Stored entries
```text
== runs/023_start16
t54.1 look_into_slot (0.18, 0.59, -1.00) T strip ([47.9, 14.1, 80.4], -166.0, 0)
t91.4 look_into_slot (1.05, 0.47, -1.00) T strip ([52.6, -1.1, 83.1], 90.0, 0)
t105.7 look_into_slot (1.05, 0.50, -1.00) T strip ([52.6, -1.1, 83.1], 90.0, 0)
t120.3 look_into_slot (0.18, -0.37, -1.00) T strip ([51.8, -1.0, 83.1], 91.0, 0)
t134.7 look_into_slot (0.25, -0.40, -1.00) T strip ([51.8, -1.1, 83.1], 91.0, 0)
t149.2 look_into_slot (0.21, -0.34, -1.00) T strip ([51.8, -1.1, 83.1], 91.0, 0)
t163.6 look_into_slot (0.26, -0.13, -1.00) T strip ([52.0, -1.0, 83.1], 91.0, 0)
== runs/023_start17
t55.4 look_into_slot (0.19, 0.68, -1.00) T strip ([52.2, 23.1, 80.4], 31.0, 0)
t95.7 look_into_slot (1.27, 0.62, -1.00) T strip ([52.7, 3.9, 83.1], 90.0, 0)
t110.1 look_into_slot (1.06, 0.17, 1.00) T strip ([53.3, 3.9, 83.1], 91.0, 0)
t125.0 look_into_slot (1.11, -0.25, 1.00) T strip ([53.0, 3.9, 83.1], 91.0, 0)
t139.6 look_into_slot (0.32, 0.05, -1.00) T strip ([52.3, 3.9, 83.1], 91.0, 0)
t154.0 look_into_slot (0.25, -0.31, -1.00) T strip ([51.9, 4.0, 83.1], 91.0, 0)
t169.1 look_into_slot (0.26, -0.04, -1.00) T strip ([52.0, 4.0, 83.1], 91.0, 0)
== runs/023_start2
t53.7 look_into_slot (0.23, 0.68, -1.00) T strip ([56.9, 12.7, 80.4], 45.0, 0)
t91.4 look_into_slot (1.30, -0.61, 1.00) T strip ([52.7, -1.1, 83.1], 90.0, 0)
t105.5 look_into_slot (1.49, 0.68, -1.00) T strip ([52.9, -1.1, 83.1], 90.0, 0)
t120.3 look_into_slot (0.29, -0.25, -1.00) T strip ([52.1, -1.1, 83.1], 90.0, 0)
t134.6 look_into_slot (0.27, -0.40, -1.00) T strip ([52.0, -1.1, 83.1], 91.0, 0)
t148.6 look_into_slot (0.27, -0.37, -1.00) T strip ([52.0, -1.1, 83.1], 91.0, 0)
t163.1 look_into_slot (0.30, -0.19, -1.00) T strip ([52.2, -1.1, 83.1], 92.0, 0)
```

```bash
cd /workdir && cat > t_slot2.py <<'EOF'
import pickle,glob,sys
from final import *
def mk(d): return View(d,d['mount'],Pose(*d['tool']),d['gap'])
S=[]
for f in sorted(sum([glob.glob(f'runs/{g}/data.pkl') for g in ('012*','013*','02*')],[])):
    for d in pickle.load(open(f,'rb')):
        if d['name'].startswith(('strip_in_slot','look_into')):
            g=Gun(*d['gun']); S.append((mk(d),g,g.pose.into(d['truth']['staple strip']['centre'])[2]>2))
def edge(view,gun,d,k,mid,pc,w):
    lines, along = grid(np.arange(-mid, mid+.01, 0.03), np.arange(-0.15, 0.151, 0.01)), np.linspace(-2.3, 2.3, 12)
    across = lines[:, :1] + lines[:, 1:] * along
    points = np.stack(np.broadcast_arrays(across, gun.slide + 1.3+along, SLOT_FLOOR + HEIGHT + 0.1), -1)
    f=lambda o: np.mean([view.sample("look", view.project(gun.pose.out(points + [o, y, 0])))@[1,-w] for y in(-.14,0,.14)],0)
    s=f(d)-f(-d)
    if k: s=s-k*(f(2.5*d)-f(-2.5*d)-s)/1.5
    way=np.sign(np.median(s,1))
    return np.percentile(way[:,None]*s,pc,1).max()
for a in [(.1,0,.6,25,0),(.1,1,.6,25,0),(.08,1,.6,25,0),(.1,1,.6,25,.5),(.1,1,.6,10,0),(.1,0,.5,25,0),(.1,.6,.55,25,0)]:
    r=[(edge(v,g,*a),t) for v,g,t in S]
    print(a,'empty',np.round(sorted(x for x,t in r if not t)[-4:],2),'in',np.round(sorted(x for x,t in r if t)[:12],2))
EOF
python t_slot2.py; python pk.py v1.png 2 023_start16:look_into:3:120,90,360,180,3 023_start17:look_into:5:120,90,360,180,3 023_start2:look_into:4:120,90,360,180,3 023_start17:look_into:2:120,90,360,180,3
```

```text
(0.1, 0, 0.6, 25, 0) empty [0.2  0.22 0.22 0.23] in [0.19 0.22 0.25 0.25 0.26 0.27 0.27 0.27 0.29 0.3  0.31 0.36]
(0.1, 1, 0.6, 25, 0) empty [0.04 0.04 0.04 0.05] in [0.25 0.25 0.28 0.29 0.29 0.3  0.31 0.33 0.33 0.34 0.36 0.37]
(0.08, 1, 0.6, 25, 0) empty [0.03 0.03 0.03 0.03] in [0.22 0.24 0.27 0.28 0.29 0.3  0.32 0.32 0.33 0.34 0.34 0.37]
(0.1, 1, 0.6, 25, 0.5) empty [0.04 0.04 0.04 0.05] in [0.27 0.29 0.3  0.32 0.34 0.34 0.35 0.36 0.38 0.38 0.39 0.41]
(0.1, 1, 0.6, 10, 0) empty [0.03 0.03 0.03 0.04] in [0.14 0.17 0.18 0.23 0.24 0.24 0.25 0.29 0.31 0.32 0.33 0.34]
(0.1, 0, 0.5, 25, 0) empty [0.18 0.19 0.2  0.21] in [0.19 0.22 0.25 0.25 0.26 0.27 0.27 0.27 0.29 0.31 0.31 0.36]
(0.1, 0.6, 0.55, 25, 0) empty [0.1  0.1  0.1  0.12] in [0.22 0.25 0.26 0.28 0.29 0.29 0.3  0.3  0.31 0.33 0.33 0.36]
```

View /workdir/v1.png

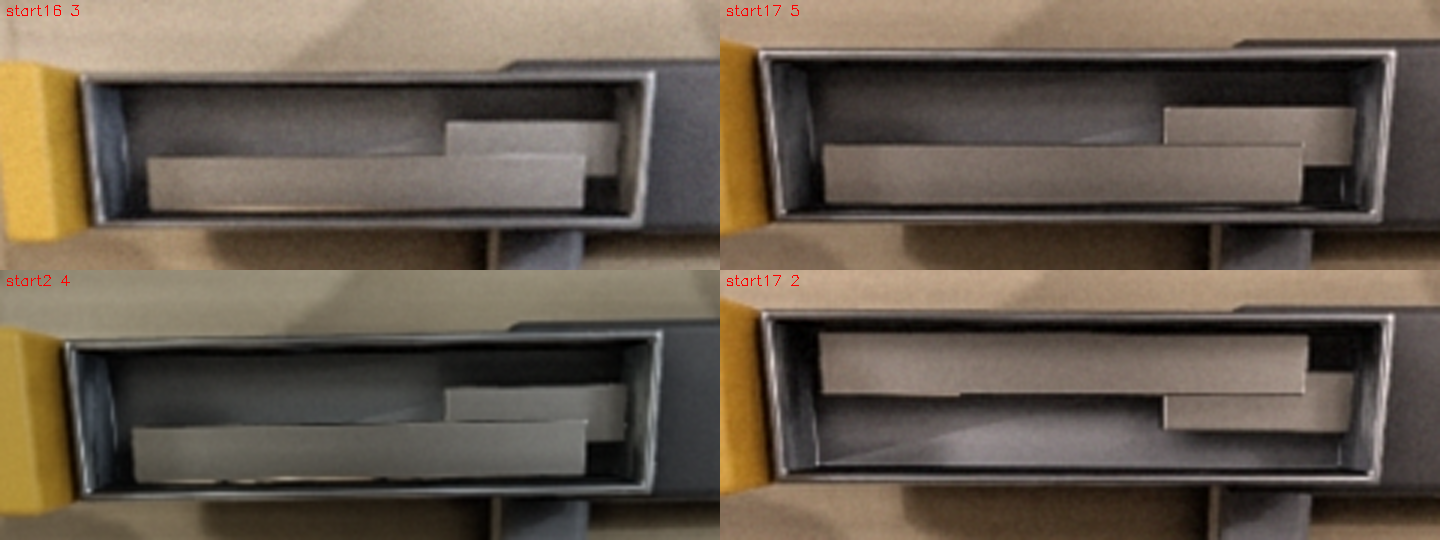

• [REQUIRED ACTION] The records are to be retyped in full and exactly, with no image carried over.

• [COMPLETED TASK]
```text
== runs/023_start16
t54.1 look_into_slot (0.18, 0.59, -1.00) T strip ([47.9, 14.1, 80.4], -166.0, 0)
t91.4 look_into_slot (1.05, 0.47, -1.00) T strip ([52.6, -1.1, 83.1], 90.0, 0)
t105.7 look_into_slot (1.05, 0.50, -1.00) T strip ([52.6, -1.1, 83.1], 90.0, 0)
t120.3 look_into_slot (0.18, -0.37, -1.00) T strip ([51.8, -1.0, 83.1], 91.0, 0)
t134.7 look_into_slot (0.25, -0.40, -1.00) T strip ([51.8, -1.1, 83.1], 91.0, 0)
t149.2 look_into_slot (0.21, -0.34, -1.00) T strip ([51.8, -1.1, 83.1], 91.0, 0)
t163.6 look_into_slot (0.26, -0.13, -1.00) T strip ([52.0, -1.0, 83.1], 91.0, 0)
== runs/023_start17
t55.4 look_into_slot (0.19, 0.68, -1.00) T strip ([52.2, 23.1, 80.4], 31.0, 0)
t95.7 look_into_slot (1.27, 0.62, -1.00) T strip ([52.7, 3.9, 83.1], 90.0, 0)
t110.1 look_into_slot (1.06, 0.17, 1.00) T strip ([53.3, 3.9, 83.1], 91.0, 0)
t125.0 look_into_slot (1.11, -0.25, 1.00) T strip ([53.0, 3.9, 83.1], 91.0, 0)
t139.6 look_into_slot (0.32, 0.05, -1.00) T strip ([52.3, 3.9, 83.1], 91.0, 0)
t154.0 look_into_slot (0.25, -0.31, -1.00) T strip ([51.9, 4.0, 83.1], 91.0, 0)
t169.1 look_into_slot (0.26, -0.04, -1.00) T strip ([52.0, 4.0, 83.1], 91.0, 0)
== runs/023_start2
t53.7 look_into_slot (0.23, 0.68, -1.00) T strip ([56.9, 12.7, 80.4], 45.0, 0)
t91.4 look_into_slot (1.30, -0.61, 1.00) T strip ([52.7, -1.1, 83.1], 90.0, 0)
t105.5 look_into_slot (1.49, 0.68, -1.00) T strip ([52.9, -1.1, 83.1], 90.0, 0)
t120.3 look_into_slot (0.29, -0.25, -1.00) T strip ([52.1, -1.1, 83.1], 90.0, 0)
t134.6 look_into_slot (0.27, -0.40, -1.00) T strip ([52.0, -1.1, 83.1], 91.0, 0)
t148.6 look_into_slot (0.27, -0.37, -1.00) T strip ([52.0, -1.1, 83.1], 91.0, 0)
t163.1 look_into_slot (0.30, -0.19, -1.00) T strip ([52.2, -1.1, 83.1], 92.0, 0)
```

```bash
cd /workdir && cat > t_slot2.py <<'EOF'
import pickle,glob,sys
from final import *
def mk(d): return View(d,d['mount'],Pose(*d['tool']),d['gap'])
S=[]
for f in sorted(sum([glob.glob(f'runs/{g}/data.pkl') for g in ('012*','013*','02*')],[])):
    for d in pickle.load(open(f,'rb')):
        if d['name'].startswith(('strip_in_slot','look_into')):
            g=Gun(*d['gun']); S.append((mk(d),g,g.pose.into(d['truth']['staple strip']['centre'])[2]>2))
def edge(view,gun,d,k,mid,pc,w):
    lines, along = grid(np.arange(-mid, mid+.01, 0.03), np.arange(-0.15, 0.151, 0.01)), np.linspace(-2.3, 2.3, 12)
    across = lines[:, :1] + lines[:, 1:] * along
    points = np.stack(np.broadcast_arrays(across, gun.slide + 1.3+along, SLOT_FLOOR + HEIGHT + 0.1), -1)
    f=lambda o: np.mean([view.sample("look", view.project(gun.pose.out(points + [o, y, 0])))@[1,-w] for y in(-.14,0,.14)],0)
    s=f(d)-f(-d)
    if k: s=s-k*(f(2.5*d)-f(-2.5*d)-s)/1.5
    way=np.sign(np.median(s,1))
    return np.percentile(way[:,None]*s,pc,1).max()
for a in [(.1,0,.6,25,0),(.1,1,.6,25,0),(.08,1,.6,25,0),(.1,1,.6,25,.5),(.1,1,.6,10,0),(.1,0,.5,25,0),(.1,.6,.55,25,0)]:
    r=[(edge(v,g,*a),t) for v,g,t in S]
    print(a,'empty',np.round(sorted(x for x,t in r if not t)[-4:],2),'in',np.round(sorted(x for x,t in r if t)[:12],2))
EOF
python t_slot2.py; python pk.py v1.png 2 023_start16:look_into:3:120,90,360,180,3 023_start17:look_into:5:120,90,360,180,3 023_start2:look_into:4:120,90,360,180,3 023_start17:look_into:2:120,90,360,180,3
```

```text
(0.1, 0, 0.6, 25, 0) empty [0.2  0.22 0.22 0.23] in [0.19 0.22 0.25 0.25 0.26 0.27 0.27 0.27 0.29 0.3  0.31 0.36]
(0.1, 1, 0.6, 25, 0) empty [0.04 0.04 0.04 0.05] in [0.25 0.25 0.28 0.29 0.29 0.3  0.31 0.33 0.33 0.34 0.36 0.37]
(0.08, 1, 0.6, 25, 0) empty [0.03 0.03 0.03 0.03] in [0.22 0.24 0.27 0.28 0.29 0.3  0.32 0.32 0.33 0.34 0.34 0.37]
(0.1, 1, 0.6, 25, 0.5) empty [0.04 0.04 0.04 0.05] in [0.27 0.29 0.3  0.32 0.34 0.34 0.35 0.36 0.38 0.38 0.39 0.41]
(0.1, 1, 0.6, 10, 0) empty [0.03 0.03 0.03 0.04] in [0.14 0.17 0.18 0.23 0.24 0.24 0.25 0.29 0.31 0.32 0.33 0.34]
(0.1, 0, 0.5, 25, 0) empty [0.18 0.19 0.2  0.21] in [0.19 0.22 0.25 0.25 0.26 0.27 0.27 0.27 0.29 0.31 0.31 0.36]
(0.1, 0.6, 0.55, 25, 0) empty [0.1  0.1  0.1  0.12] in [0.22 0.25 0.26 0.28 0.29 0.29 0.3  0.3  0.31 0.33 0.33 0.36]
```

View /workdir/v1.png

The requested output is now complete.